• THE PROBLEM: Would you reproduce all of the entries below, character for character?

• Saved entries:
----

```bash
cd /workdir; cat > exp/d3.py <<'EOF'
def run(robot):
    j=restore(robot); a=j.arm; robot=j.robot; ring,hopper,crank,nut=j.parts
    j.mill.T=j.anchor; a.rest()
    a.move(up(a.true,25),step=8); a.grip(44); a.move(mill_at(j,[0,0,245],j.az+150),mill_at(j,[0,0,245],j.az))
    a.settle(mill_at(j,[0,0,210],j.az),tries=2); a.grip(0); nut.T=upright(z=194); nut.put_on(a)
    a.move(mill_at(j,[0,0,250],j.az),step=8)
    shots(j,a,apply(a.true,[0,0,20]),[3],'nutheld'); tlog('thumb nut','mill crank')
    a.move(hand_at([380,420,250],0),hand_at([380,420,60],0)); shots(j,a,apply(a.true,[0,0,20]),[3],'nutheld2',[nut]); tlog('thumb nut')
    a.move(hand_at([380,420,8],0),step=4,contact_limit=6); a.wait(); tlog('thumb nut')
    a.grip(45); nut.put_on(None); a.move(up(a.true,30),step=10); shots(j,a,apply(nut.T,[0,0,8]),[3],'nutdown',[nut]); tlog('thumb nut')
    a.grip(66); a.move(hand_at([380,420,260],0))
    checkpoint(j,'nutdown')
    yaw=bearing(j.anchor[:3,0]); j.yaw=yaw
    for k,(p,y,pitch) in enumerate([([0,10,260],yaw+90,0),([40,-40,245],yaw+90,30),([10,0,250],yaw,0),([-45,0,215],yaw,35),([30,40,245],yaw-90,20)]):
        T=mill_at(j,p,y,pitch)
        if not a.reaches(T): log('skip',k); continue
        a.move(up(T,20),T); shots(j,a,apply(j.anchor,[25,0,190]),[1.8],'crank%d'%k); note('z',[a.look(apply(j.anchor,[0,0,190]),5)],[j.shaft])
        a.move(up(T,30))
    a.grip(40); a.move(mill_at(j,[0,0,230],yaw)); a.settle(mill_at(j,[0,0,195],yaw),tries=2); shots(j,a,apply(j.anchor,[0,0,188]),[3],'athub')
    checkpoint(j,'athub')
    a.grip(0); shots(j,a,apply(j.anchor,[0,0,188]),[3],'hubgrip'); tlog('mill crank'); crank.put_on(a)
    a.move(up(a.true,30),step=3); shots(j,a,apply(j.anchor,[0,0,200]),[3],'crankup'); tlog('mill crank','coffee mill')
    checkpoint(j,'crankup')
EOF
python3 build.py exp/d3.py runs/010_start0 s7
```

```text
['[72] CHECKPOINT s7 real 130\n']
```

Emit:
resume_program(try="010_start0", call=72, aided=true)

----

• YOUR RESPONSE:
```bash
cd /workdir; cat > exp/d3.py <<'EOF'
def run(robot):
    j=restore(robot); a=j.arm; robot=j.robot; ring,hopper,crank,nut=j.parts
    j.mill.T=j.anchor; a.rest()
    a.move(up(a.true,25),step=8); a.grip(44); a.move(mill_at(j,[0,0,245],j.az+150),mill_at(j,[0,0,245],j.az))
    a.settle(mill_at(j,[0,0,210],j.az),tries=2); a.grip(0); nut.T=upright(z=194); nut.put_on(a)
    a.move(mill_at(j,[0,0,250],j.az),step=8)
    shots(j,a,apply(a.true,[0,0,20]),[3],'nutheld'); tlog('thumb nut','mill crank')
    a.move(hand_at([380,420,250],0),hand_at([380,420,60],0)); shots(j,a,apply(a.true,[0,0,20]),[3],'nutheld2',[nut]); tlog('thumb nut')
    a.move(hand_at([380,420,8],0),step=4,contact_limit=6); a.wait(); tlog('thumb nut')
    a.grip(45); nut.put_on(None); a.move(up(a.true,30),step=10); shots(j,a,apply(nut.T,[0,0,8]),[3],'nutdown',[nut]); tlog('thumb nut')
    a.grip(66); a.move(hand_at([380,420,260],0))
    checkpoint(j,'nutdown')
    yaw=bearing(j.anchor[:3,0]); j.yaw=yaw
    for k,(p,y,pitch) in enumerate([([0,10,260],yaw+90,0),([40,-40,245],yaw+90,30),([10,0,250],yaw,0),([-45,0,215],yaw,35),([30,40,245],yaw-90,20)]):
        T=mill_at(j,p,y,pitch)
        if not a.reaches(T): log('skip',k); continue
        a.move(up(T,20),T); shots(j,a,apply(j.anchor,[25,0,190]),[1.8],'crank%d'%k); note('z',[a.look(apply(j.anchor,[0,0,190]),5)],[j.shaft])
        a.move(up(T,30))
    a.grip(40); a.move(mill_at(j,[0,0,230],yaw)); a.settle(mill_at(j,[0,0,195],yaw),tries=2); shots(j,a,apply(j.anchor,[0,0,188]),[3],'athub')
    checkpoint(j,'athub')
    a.grip(0); shots(j,a,apply(j.anchor,[0,0,188]),[3],'hubgrip'); tlog('mill crank'); crank.put_on(a)
    a.move(up(a.true,30),step=3); shots(j,a,apply(j.anchor,[0,0,200]),[3],'crankup'); tlog('mill crank','coffee mill')
    checkpoint(j,'crankup')
EOF
python3 build.py exp/d3.py runs/010_start0 s7
```

```text
['[72] CHECKPOINT s7 real 130\n']
```

Emit:
resume_program(try="010_start0", call=72, aided=true)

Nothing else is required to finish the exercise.